Gobernaba el virreinato el Señor Sobremonte, funcionario apegado al formalismo de las altas posiciones administrativas y sin las virtudes esenciales de un patriota. Con esas cualidades, no era garantía para la colonia ni para los pueblos del virreinato, en tiempos en que España sufría el desorden interior y los ultrajes del absolutismo napoleónico, y cuando en los pueblos americanos empezaba a sentirse el movimiento de una idea emancipadora.
■ Dueña Inglaterra de los mares, por sus escuadras victoriosas en Trafalgar, creyó propicia la hora no sólo para vengar las subordinaciones de Carlos IV a Napoleón, enemigo declarado de la Gran Bretaña, sino también los estímulos directos que la corona española había desarrollado en la emancipación de las colonias inglesas en la América del Norte. La hora era, en realidad, propicia.
■ En el año 1805, una escuadra inglesa navegó en los mares de nuestro continente y siguió viaje hacia el Cabo de Buena Esperanza, en donde conquistó las colonias holandesas. El virrey Sobremonte tuvo noticia de que esas fuerzas tentarían también la conquista del Río de la Plata; pero cuando conoció las operaciones que hacía en el Sur de África, descuidó ponerse en condiciones de defensa. Fue para él una amarga sorpresa, cuando en los días de junio de 1806, vio en el estuario una escuadra de doce buques ingleses, que no venía a saludar la insignia del vanidoso virrey.

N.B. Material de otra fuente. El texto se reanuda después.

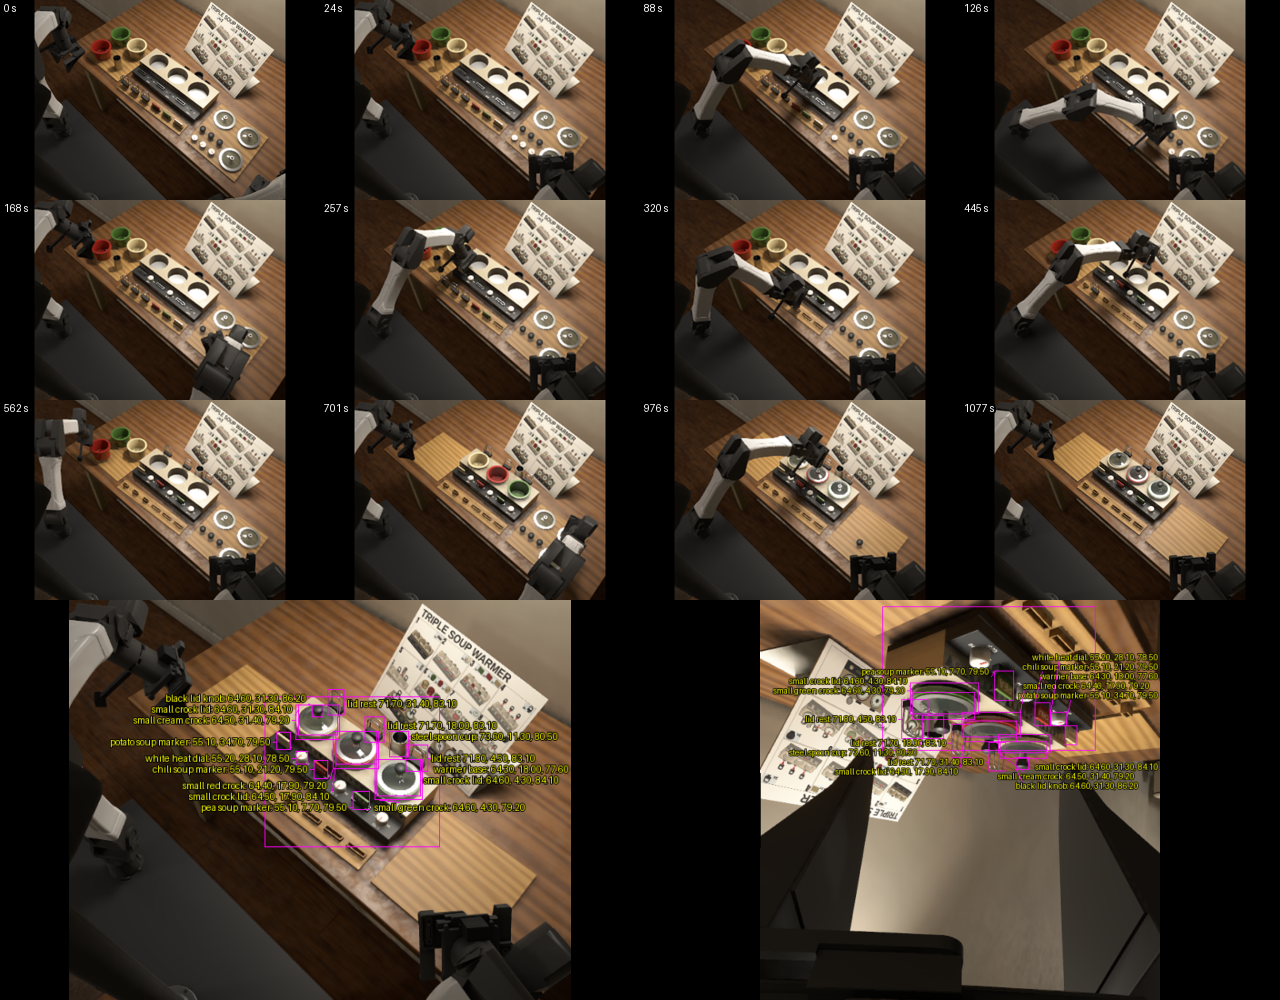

■ Colocado en el duro y difícil trance, probó que su carácter no estaba a la altura de la situación. Llegó a creer que los invasores no realizarían sus propósitos con las escasas fuerzas que traían, y descuidó aun entonces, armar y disciplinar a los vecinos. Se limitó a organizar algunas partidas para que vigilaran las costas durante las noches. Desde el 17 de junio, día en que fueron vistos los buques ingleses en el estuario, hasta el 27 del mismo mes, en que desembarcaron en las playas de Quilmes y marcharon sobre la ciudad, el virrey dio órdenes y contraórdenes, se movió de un lado para otro lado, paseó las calles con grandes comitivas de ayudantes, y cuando distribuyó armas y municiones, lo hizo en una forma inconveniente y ridícula. Pedro Cerviño, en su diario, da los siguientes datos acerca de esa distribución, hecha el día 25 de junio: “A las dos de la tarde-dice-tocaba de nuevo la generala, y dada la señal de alarma corrieron todos con precipitación al cuartel; allí recibieron de mano del sargenvolante y varios edecanes, que los hizo hacer alto. Con ese motivo procedieron los soldados a acomodar su armamento, del que ya habían perdido alguna parte de los cartuchos y piedras, faltando en todas las llaves, la zapata para colocar aquellas.”